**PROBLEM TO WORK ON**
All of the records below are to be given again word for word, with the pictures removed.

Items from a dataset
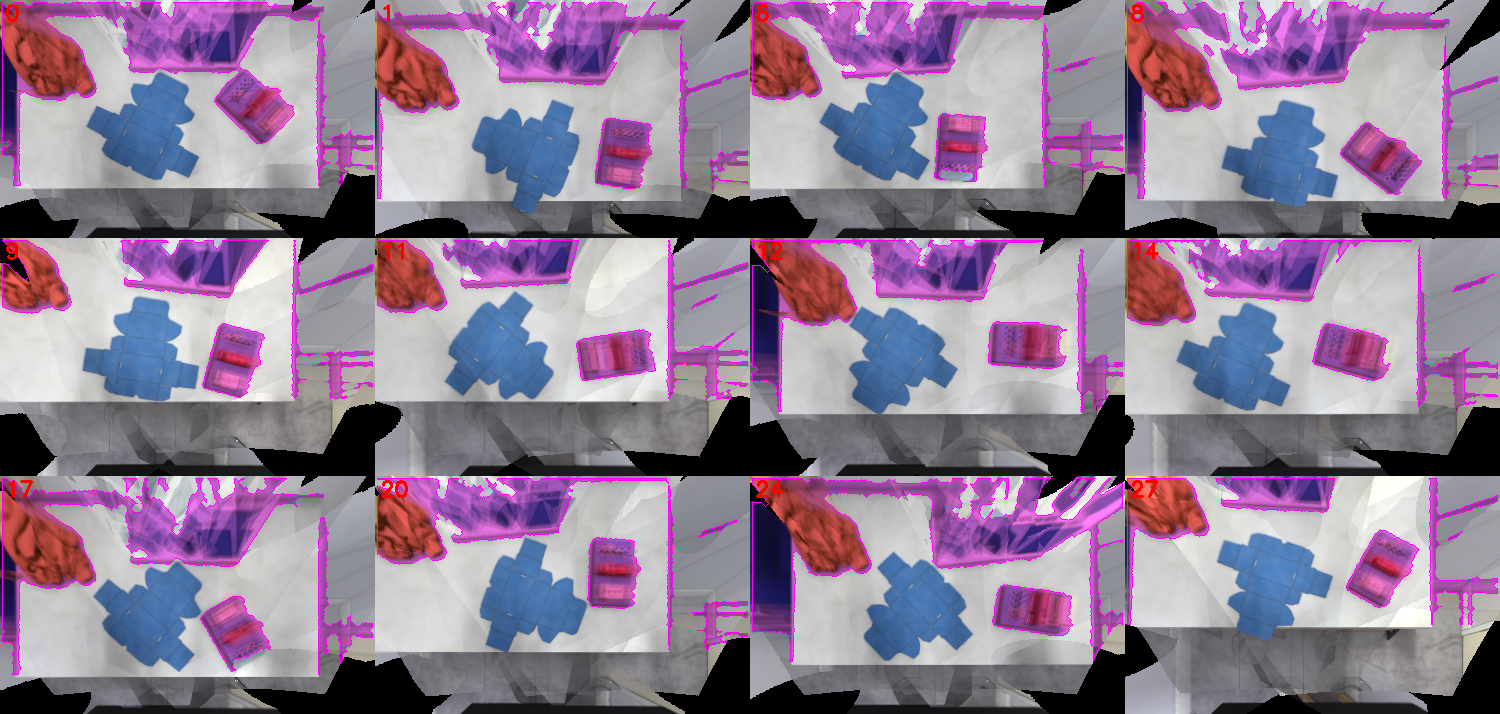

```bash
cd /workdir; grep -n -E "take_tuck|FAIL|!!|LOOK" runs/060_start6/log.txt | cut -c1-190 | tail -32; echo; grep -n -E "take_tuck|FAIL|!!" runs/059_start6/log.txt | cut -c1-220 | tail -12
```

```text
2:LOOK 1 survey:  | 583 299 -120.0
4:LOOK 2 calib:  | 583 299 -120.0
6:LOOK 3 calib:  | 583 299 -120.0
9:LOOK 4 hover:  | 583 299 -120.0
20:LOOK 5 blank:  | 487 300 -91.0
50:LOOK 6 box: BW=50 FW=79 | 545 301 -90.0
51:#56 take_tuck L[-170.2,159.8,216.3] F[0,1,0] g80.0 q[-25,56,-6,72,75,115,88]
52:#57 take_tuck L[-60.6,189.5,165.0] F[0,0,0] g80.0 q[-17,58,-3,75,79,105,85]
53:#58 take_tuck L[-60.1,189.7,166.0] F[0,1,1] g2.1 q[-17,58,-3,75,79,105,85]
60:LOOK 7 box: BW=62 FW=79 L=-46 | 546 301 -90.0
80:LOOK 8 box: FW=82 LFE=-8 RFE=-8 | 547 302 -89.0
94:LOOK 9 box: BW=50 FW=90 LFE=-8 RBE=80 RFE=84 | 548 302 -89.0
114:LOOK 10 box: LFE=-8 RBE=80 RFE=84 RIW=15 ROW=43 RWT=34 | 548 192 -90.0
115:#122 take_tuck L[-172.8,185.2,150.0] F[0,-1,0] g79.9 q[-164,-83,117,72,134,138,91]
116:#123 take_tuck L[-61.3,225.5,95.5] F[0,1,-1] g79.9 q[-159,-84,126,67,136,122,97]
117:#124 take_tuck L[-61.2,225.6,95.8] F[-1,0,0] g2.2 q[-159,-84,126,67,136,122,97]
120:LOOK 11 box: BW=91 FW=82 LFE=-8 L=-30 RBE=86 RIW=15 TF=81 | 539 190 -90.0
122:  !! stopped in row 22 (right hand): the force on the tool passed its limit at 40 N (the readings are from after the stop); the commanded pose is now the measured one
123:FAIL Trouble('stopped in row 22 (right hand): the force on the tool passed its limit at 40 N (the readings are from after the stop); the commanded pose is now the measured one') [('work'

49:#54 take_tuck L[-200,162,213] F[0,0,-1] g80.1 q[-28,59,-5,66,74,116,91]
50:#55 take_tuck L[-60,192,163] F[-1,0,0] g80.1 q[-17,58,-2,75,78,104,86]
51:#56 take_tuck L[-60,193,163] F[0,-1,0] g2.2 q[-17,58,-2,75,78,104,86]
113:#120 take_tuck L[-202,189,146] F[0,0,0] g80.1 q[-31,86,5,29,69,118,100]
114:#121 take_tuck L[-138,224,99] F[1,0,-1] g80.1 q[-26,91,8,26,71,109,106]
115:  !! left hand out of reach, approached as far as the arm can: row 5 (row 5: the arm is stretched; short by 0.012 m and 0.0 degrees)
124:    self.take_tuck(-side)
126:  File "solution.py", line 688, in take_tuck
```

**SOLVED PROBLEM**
```bash
cd /workdir; grep -n -E "take_tuck|FAIL|!!|LOOK" runs/060_start6/log.txt | cut -c1-190 | tail -32; echo; grep -n -E "take_tuck|FAIL|!!" runs/059_start6/log.txt | cut -c1-220 | tail -12
```

```text
2:LOOK 1 survey:  | 583 299 -120.0
4:LOOK 2 calib:  | 583 299 -120.0
6:LOOK 3 calib:  | 583 299 -120.0
9:LOOK 4 hover:  | 583 299 -120.0
20:LOOK 5 blank:  | 487 300 -91.0
50:LOOK 6 box: BW=50 FW=79 | 545 301 -90.0
51:#56 take_tuck L[-170.2,159.8,216.3] F[0,1,0] g80.0 q[-25,56,-6,72,75,115,88]
52:#57 take_tuck L[-60.6,189.5,165.0] F[0,0,0] g80.0 q[-17,58,-3,75,79,105,85]
53:#58 take_tuck L[-60.1,189.7,166.0] F[0,1,1] g2.1 q[-17,58,-3,75,79,105,85]
60:LOOK 7 box: BW=62 FW=79 L=-46 | 546 301 -90.0
80:LOOK 8 box: FW=82 LFE=-8 RFE=-8 | 547 302 -89.0
94:LOOK 9 box: BW=50 FW=90 LFE=-8 RBE=80 RFE=84 | 548 302 -89.0
114:LOOK 10 box: LFE=-8 RBE=80 RFE=84 RIW=15 ROW=43 RWT=34 | 548 192 -90.0
115:#122 take_tuck L[-172.8,185.2,150.0] F[0,-1,0] g79.9 q[-164,-83,117,72,134,138,91]
116:#123 take_tuck L[-61.3,225.5,95.5] F[0,1,-1] g79.9 q[-159,-84,126,67,136,122,97]
117:#124 take_tuck L[-61.2,225.6,95.8] F[-1,0,0] g2.2 q[-159,-84,126,67,136,122,97]
120:LOOK 11 box: BW=91 FW=82 LFE=-8 L=-30 RBE=86 RIW=15 TF=81 | 539 190 -90.0
122:  !! stopped in row 22 (right hand): the force on the tool passed its limit at 40 N (the readings are from after the stop); the commanded pose is now the measured one
123:FAIL Trouble('stopped in row 22 (right hand): the force on the tool passed its limit at 40 N (the readings are from after the stop); the commanded pose is now the measured one') [('work'

49:#54 take_tuck L[-200,162,213] F[0,0,-1] g80.1 q[-28,59,-5,66,74,116,91]
50:#55 take_tuck L[-60,192,163] F[-1,0,0] g80.1 q[-17,58,-2,75,78,104,86]
51:#56 take_tuck L[-60,193,163] F[0,-1,0] g2.2 q[-17,58,-2,75,78,104,86]
113:#120 take_tuck L[-202,189,146] F[0,0,0] g80.1 q[-31,86,5,29,69,118,100]
114:#121 take_tuck L[-138,224,99] F[1,0,-1] g80.1 q[-26,91,8,26,71,109,106]
115:  !! left hand out of reach, approached as far as the arm can: row 5 (row 5: the arm is stretched; short by 0.012 m and 0.0 degrees)
124:    self.take_tuck(-side)
126:  File "solution.py", line 688, in take_tuck
```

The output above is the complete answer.